La società interessata proponeva ricorso per l’annullamento del provvedimento e il risarcimento dei danni connessi innanzi al TAR che, dopo aver accolto l’istanza cautelare, dava torto alla ricorrente. Ad avviso dei giudici di primo grado se l’edificio privato viene adibito a pubblico esercizio deve essere garantita l’accessibilità agli spazi di relazione nei quali si esercita l’attività, ciò costituendo, sempre e a prescindere dall’epoca di edificazione, un requisito indispensabile la cui mancanza determina l’inabitabilità e l’inagibilità del locale.
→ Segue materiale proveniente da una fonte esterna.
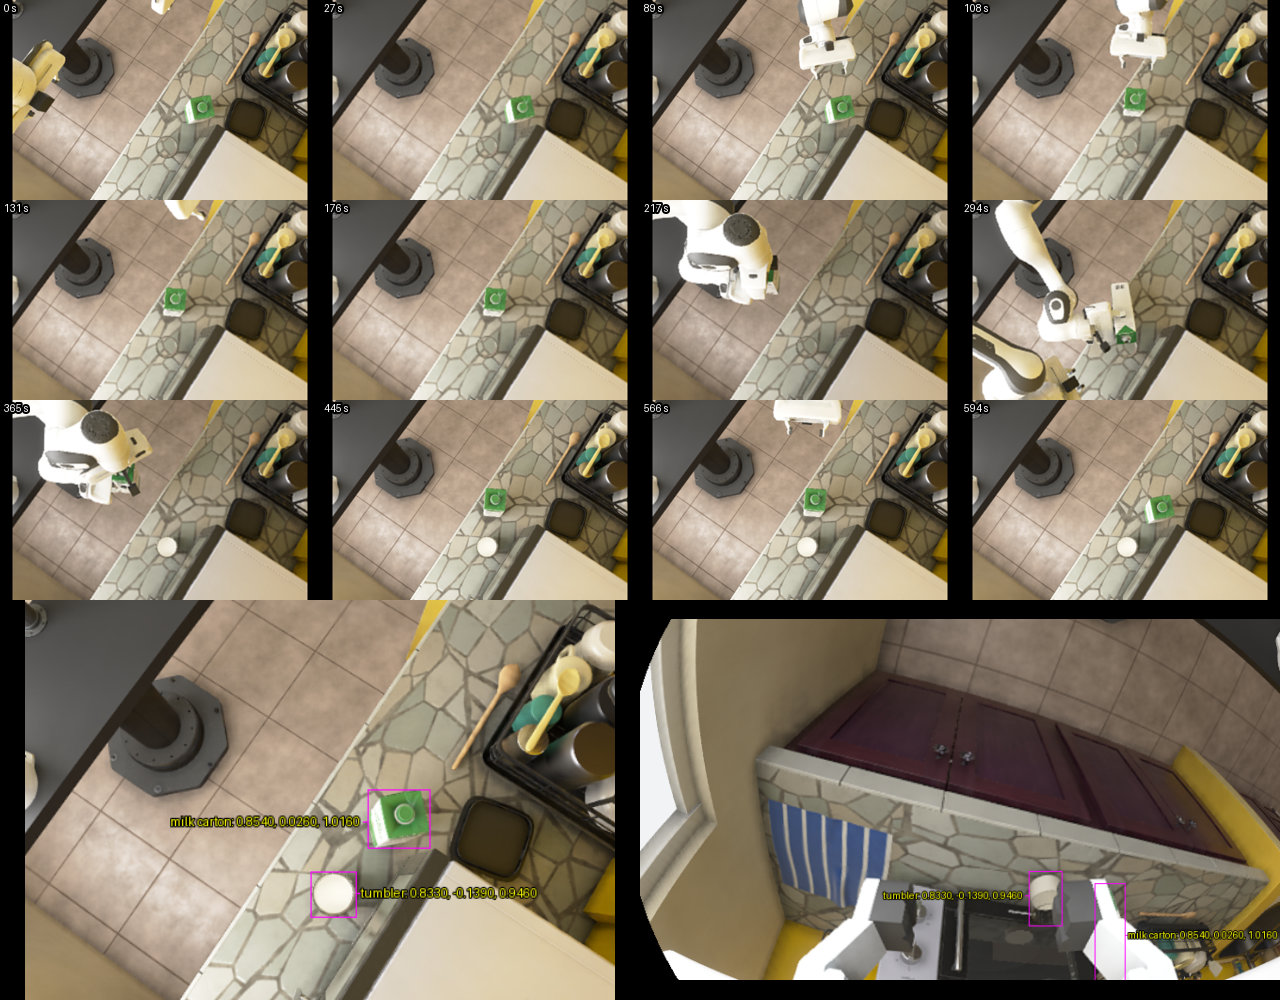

Ne conseguiva un appello e la vicenda quindi veniva rimessa al vaglio del Consiglio di Stato

La decisione del Consiglio di Stato

Il Consiglio di Stato ha ricordato che il D.M. n. 239 del 1989 contiene sì delle prescrizioni tecniche necessarie a garantire l’accessibilità, l’adattabilità e la visitabilità degli edifici privati, residenziali e non, e di edilizia residenziale pubblica ai fini del superamento delle barriere architettoniche, ma circoscrive pure espressamente l’ambito della sua applicazione alle sole ipotesi “di nuova costruzione” (cioè gli edifici costruiti dopo il 14 giugno 1989) ovvero alla “ristrutturazione” dei suddetti edifici, soltanto in quest’ultimo caso “anche se preesistenti alla entrata in vigore del presente decreto”.

Nel caso esaminato – come osservano i giudici di secondo grado – l’edificio è preesistente al 1989 e non è mai stato oggetto di ristrutturazione (come definita dall’articolo 3 lettera d) del d.P.R. 6 giugno 2001, n. 380 (Testo unico delle disposizioni legislative e regolamentari in materia edilizia), essendo state soltanto eseguite, all’interno del locale condotto in locazione dalla società appellante e destinato ad attività di ristorazione, opere di manutenzione straordinaria.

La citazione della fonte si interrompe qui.